Bu zorluklara rağmen, Afrika, Çin ile ilişkilerinde etkin bir şekilde hareket edebilmektedir. Kıta olarak ekonomik açıdan güçlü olmasalar da, 54 BM üye devletinden oluşan kıtanın önemli bir jeopolitik önemi bulunmaktadır. Afrika devletlerinin uluslararası konulardaki oy gücü, şüphesiz Çin için önemlidir. Bu gücü Çin ile ilişkilerinde kullanmak için, Afrika’nın net bir vizyon ve stratejik bir yaklaşıma sahip olması gerekmektedir. Afrika devletleri, pozisyonlarını güçlendirmek için bir araya gelmeli ve daha koordineli bir yaklaşım benimsemelidir. Afrika devletleri genellikle bireysel olarak değil, bir blok olarak görüşmelere girmektedir. Bu da müzakere güçlerini zayıflatmaktadır. Birleşik bir Afrika pozisyonu olmadığında, Afrikalı devletlerin bölgesel ekonomik topluluklar olarak görüşme yapabilir mi sorusu ortaya çıkmaktadır. Bu büyük bir görevdir. Ancak önde gelen Afrika devletleri ve bölgesel bloklar, önce ilişki stratejileri oluşturarak başlayabilir ve ardından Çin ile ilişkilere faydalanmak için rekabet avantajlarını kullanabilirler. Bu, Çin’in net bir stratejiye ve önemli finansal kaynaklara sahip yüksek derecede sofistike girişimci bir devlet olarak durumu göz önünde bulundurarak özellikle önemlidir. Etkili liderlik, birleşik bir Afrika stratejisi geliştirmek için anahtardır. Afrika özel sektörü, kıtanın çıkarlarını savunmak için daha aktif bir rol oynamalıdır. Temmuz ayında, yönlendirici Çin Komünist Partisi önemli piyasa odaklı reformları duyurdu. Bu gelişmeler, Devlet Başkanı Xi Jinping’in yüksek hızlı gelişimden yüksek kalite gelişime geçişini sürdürdü. 2024 zirvesi için hazırlık yapmak amacıyla yapılan görüşmeler, ekonomik sürdürülebilirlik, yerel toplum faydaları ve çevresel sürdürülebilirlik konularını da vurgulamıştır.
Piyasa odaklı reformların, 2021 Dakar zirvesinde görülen eğilimi hızlandırması beklenmektedir, devlet destekli girişimlerden özel sektör katılımının artışına yönelik hareket. Kıtanın pozisyonunu güçlendirmek için Afrika devletleri, 2024 zirvesinden önce birleşik bir duruşu tartışmalı ve kabul etmiş olmalıdır. Daha konsolide bir şekilde çalışmamak ve pazarlık yapmamak, Afrika’yı dezavantajlı bir durumda bırakır ve Çin’e gündemi belirleme ve forumu jeopolitik amaçları için bir araç olarak kullanma imkanı verir.
Gelecek için
Son yıllarda bazı gözlemciler, Çin’in Afrika kıtasıyla ilişkisinin doğal kaynaklara erişim arzusundan kaynaklandığı yönünde argümanlar öne sürdüler. Aslında, ilişki çok daha ince ve çok boyutludur. Afrika ayrıca, Çin’in Batı merkezli uluslararası düzenine karşı bir karşı ağırlık olarak gelişmekte olan ülkeler topluluğuna yönelik çağrısında bir rol oynamaktadır. Bu bakış açısına göre, 2024 Pekin zirvesi hem Çin hem de Afrika için dönüm noktası olacaktır.

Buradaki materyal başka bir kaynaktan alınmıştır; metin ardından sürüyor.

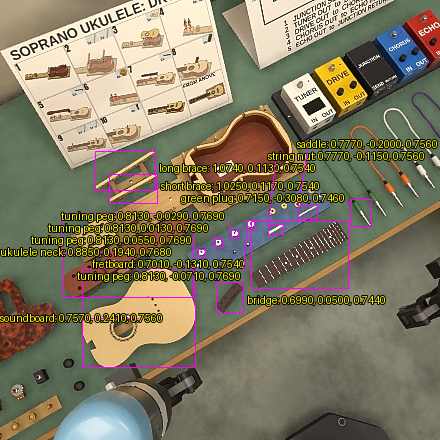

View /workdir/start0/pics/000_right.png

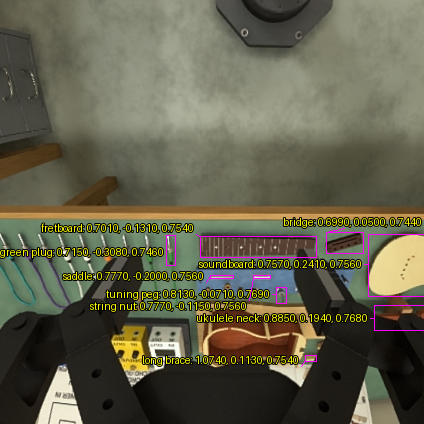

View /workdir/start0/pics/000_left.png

Bu, hem Çin’in hem de küresel önceliklerine ve Afrika’nın kıta için Çin ile etkileşimini kıtanın faydasına kullanması için önemlidir. Bu makale, Özgür Devlet Üniversitesi Siyaset Bilimi Bölümü’nden Siyaset Bilimi Profesörü Theo Neethling tarafından Creative Commons lisansı altında The Conversation’dan yeniden yayımlanmıştır. Orijinal makaleyi okuyun.
Veri politikasındaki amaçlarla sınırlı ve mevzuata uygun şekilde çerez konumlandırmaktayız. Detaylar için veri politikamızı inceleyebilirsiniz.